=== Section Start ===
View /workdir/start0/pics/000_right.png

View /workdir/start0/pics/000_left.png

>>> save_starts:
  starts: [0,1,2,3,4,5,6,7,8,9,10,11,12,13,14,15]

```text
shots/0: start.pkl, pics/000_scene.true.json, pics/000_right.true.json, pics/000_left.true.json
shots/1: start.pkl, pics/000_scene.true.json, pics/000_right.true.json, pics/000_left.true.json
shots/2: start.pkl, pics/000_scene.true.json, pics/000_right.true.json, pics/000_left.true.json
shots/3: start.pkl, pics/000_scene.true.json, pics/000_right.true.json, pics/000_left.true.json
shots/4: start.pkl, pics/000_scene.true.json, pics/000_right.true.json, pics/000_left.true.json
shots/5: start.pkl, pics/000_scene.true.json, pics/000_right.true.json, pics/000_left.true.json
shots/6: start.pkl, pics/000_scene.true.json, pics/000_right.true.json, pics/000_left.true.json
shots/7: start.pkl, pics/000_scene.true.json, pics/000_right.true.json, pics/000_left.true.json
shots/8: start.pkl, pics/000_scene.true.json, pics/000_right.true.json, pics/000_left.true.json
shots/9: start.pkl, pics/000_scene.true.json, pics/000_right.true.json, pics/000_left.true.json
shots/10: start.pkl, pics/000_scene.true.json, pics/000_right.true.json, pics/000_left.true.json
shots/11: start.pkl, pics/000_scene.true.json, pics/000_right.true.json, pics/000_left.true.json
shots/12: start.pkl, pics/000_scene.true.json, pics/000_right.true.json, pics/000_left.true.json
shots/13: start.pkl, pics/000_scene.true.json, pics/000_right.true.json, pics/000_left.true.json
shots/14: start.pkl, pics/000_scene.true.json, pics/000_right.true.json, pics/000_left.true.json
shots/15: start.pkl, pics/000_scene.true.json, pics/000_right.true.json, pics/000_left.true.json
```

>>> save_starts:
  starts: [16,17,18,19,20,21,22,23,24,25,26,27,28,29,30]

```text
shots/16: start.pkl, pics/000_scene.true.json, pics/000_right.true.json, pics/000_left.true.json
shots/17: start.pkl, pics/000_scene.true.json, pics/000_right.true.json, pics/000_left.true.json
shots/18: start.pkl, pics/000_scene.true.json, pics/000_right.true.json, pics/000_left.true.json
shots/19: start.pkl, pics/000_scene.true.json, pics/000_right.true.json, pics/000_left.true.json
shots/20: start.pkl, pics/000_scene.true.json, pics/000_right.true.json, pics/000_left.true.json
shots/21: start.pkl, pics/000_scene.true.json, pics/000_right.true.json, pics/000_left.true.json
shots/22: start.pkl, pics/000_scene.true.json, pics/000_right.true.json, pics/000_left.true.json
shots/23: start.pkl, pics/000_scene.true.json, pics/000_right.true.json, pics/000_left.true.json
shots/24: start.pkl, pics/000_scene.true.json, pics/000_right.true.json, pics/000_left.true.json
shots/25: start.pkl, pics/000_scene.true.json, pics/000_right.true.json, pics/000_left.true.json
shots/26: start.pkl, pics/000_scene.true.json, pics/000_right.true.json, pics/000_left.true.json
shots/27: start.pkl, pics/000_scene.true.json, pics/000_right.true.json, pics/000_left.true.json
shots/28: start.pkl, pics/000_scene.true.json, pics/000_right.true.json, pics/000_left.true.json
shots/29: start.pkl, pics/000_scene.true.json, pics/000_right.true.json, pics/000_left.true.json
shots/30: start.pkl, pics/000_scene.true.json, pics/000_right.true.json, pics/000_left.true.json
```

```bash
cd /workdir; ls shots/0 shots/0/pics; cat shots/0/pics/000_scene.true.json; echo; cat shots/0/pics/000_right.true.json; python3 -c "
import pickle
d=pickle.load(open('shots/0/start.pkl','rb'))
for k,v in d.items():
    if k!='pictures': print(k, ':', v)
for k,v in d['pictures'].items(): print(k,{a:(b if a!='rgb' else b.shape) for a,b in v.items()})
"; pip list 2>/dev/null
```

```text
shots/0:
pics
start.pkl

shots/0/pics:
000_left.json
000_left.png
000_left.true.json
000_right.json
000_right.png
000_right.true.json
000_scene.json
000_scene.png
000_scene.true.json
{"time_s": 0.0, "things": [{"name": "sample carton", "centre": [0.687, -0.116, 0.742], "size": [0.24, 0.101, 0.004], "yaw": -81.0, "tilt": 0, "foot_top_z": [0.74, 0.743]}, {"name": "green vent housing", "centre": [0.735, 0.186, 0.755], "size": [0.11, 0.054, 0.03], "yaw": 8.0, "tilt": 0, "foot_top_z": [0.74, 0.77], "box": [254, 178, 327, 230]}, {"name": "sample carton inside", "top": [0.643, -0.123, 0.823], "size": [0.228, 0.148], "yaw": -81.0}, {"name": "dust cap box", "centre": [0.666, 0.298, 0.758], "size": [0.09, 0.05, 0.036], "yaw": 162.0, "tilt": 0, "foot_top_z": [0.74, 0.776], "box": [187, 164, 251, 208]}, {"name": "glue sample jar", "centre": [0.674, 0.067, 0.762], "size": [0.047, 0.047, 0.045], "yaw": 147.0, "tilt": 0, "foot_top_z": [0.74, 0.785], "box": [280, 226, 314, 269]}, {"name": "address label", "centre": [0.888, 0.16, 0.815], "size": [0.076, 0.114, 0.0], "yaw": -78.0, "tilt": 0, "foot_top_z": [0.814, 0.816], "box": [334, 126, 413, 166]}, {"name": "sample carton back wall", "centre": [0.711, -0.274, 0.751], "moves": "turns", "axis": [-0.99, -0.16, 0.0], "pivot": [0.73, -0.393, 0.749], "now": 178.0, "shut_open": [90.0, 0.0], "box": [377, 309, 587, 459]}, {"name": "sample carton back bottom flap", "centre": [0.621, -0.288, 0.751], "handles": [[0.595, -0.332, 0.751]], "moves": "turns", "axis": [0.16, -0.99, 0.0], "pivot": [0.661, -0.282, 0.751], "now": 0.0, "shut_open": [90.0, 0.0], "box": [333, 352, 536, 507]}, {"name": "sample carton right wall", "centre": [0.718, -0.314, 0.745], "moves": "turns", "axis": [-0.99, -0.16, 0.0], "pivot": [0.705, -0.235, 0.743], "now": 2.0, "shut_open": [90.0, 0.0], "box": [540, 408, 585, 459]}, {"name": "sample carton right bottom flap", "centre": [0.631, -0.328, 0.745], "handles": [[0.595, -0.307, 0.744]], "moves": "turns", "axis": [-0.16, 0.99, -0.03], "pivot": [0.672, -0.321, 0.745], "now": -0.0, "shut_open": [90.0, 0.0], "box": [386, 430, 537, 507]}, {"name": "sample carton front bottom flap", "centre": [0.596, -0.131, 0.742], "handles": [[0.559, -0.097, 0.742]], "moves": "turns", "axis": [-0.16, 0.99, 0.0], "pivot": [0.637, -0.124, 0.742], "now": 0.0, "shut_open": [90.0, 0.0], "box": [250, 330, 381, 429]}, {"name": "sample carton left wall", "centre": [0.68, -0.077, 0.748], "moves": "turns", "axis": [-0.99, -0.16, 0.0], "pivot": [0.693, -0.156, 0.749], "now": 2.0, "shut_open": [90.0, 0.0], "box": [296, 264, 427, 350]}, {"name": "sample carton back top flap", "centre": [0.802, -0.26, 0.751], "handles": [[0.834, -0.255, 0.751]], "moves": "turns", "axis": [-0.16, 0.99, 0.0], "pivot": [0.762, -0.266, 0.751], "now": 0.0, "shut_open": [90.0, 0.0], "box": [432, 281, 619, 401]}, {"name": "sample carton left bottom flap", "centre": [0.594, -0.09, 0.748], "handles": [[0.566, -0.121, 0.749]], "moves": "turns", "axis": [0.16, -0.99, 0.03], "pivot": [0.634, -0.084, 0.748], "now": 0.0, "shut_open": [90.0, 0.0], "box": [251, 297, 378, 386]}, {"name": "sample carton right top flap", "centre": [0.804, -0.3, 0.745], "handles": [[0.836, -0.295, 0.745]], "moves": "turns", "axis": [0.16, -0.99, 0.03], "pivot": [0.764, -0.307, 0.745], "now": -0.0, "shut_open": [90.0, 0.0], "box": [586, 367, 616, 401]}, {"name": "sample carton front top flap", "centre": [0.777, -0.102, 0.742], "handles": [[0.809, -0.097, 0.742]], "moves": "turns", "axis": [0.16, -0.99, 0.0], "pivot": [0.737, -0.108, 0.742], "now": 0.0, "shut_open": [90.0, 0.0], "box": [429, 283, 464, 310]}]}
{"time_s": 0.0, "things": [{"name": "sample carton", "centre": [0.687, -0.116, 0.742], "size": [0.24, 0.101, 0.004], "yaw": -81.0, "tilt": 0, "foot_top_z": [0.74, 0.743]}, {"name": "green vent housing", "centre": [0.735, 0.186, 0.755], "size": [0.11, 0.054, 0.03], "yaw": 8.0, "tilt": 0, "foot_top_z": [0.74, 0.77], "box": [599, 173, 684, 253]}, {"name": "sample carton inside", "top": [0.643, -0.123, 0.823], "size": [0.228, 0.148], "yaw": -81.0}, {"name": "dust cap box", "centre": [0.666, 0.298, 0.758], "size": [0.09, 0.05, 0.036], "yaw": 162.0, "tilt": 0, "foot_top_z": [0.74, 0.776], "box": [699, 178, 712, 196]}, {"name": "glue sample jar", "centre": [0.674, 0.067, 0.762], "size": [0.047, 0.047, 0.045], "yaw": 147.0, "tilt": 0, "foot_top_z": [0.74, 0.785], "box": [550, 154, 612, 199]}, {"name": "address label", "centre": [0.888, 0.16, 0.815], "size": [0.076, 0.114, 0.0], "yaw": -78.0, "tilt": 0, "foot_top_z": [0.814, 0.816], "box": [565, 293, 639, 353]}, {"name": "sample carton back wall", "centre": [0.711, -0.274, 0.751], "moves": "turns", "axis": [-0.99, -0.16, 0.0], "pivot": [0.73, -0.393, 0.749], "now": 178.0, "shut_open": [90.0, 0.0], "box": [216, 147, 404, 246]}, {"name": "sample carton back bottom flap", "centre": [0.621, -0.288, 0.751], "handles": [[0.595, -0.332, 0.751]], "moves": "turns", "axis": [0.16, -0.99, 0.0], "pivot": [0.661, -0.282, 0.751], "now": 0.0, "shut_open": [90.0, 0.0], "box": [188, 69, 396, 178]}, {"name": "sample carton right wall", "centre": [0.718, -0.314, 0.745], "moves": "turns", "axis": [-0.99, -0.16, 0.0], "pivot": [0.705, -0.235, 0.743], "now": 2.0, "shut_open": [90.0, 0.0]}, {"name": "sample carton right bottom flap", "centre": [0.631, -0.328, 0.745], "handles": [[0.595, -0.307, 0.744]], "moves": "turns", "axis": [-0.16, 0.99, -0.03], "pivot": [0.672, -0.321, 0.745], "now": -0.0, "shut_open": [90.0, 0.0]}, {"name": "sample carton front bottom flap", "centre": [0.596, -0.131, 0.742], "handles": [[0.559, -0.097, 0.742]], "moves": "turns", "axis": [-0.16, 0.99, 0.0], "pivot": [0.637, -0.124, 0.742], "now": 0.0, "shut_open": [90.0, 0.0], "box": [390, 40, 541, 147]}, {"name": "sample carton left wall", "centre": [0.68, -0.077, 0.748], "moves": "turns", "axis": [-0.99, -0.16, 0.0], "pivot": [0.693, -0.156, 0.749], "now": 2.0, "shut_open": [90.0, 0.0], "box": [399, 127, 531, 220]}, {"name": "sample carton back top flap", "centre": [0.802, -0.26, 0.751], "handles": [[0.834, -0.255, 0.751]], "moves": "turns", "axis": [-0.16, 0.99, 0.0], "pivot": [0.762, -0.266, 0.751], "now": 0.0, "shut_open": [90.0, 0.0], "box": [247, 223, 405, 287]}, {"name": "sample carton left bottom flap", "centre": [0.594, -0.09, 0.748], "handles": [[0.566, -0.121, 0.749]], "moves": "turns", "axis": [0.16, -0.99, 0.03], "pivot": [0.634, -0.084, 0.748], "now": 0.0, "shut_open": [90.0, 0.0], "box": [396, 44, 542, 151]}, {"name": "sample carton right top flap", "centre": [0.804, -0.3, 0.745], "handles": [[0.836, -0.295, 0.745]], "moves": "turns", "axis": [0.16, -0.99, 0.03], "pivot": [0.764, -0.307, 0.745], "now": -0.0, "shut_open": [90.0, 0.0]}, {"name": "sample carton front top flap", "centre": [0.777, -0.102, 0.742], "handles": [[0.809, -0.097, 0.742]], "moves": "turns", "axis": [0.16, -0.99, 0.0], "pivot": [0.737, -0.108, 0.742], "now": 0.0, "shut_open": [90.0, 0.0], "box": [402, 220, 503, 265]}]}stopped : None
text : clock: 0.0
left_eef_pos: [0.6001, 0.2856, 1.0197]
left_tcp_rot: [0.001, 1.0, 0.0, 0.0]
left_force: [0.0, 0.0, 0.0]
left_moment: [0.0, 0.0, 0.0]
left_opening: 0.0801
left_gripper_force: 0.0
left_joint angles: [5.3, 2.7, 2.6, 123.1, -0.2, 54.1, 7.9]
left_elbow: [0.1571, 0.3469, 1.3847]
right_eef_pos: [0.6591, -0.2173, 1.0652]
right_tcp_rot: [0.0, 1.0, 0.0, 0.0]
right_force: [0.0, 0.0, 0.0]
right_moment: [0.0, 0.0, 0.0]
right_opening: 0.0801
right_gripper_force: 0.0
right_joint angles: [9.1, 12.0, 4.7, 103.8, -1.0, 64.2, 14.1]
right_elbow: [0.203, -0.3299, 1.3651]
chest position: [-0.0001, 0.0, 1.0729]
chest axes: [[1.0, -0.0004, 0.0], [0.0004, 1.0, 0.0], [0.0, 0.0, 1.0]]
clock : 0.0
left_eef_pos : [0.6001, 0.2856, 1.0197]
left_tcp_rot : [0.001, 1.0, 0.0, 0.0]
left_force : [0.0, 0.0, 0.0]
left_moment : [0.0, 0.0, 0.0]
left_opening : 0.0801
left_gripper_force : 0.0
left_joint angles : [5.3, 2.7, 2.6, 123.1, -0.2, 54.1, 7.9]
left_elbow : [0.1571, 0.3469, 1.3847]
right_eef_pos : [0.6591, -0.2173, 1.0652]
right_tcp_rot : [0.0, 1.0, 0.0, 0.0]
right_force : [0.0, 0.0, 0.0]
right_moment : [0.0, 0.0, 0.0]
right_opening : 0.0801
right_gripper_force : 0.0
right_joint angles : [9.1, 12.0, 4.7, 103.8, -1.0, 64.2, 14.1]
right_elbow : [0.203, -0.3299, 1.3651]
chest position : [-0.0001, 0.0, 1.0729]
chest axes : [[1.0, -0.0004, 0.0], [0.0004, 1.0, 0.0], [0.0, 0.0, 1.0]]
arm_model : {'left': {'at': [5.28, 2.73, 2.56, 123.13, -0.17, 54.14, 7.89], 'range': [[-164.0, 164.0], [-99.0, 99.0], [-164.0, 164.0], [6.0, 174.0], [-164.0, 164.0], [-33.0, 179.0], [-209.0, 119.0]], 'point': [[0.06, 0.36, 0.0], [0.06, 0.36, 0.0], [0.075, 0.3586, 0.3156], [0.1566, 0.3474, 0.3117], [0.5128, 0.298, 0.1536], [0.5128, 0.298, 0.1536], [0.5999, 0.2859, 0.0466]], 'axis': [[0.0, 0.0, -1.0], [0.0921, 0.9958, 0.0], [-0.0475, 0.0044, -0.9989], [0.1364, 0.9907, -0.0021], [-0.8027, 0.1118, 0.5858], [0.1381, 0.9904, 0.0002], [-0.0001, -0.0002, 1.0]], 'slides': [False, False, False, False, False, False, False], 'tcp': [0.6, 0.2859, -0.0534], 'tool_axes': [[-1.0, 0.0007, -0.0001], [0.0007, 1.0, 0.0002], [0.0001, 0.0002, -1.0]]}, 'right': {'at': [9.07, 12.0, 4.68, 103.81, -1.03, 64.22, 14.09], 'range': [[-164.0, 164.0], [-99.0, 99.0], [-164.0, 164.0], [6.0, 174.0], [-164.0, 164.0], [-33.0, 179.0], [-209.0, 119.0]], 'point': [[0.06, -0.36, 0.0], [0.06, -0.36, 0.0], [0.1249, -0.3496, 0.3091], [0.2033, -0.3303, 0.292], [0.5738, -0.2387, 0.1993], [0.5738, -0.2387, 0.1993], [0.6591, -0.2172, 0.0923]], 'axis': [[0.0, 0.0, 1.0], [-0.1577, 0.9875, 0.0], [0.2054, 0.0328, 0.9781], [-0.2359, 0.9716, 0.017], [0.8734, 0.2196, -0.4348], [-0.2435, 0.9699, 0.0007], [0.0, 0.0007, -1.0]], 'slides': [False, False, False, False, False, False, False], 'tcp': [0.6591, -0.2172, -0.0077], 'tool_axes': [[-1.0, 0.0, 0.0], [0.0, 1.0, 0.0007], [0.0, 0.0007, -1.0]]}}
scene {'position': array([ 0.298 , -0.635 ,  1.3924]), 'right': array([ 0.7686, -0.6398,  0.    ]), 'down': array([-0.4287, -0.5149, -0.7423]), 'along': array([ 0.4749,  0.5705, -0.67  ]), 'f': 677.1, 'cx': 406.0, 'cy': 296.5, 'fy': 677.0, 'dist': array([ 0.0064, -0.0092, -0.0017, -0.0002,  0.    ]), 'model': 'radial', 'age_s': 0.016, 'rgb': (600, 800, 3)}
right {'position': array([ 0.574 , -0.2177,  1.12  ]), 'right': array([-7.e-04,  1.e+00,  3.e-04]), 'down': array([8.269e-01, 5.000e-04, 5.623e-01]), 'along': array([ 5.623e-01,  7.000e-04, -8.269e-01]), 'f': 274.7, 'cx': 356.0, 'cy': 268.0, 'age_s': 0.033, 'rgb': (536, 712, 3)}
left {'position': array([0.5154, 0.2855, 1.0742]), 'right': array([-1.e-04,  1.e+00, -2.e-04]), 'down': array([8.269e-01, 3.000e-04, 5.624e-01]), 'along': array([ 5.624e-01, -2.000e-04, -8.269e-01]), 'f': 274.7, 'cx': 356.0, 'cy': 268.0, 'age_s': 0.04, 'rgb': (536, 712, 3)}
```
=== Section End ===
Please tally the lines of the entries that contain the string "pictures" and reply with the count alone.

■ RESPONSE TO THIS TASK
2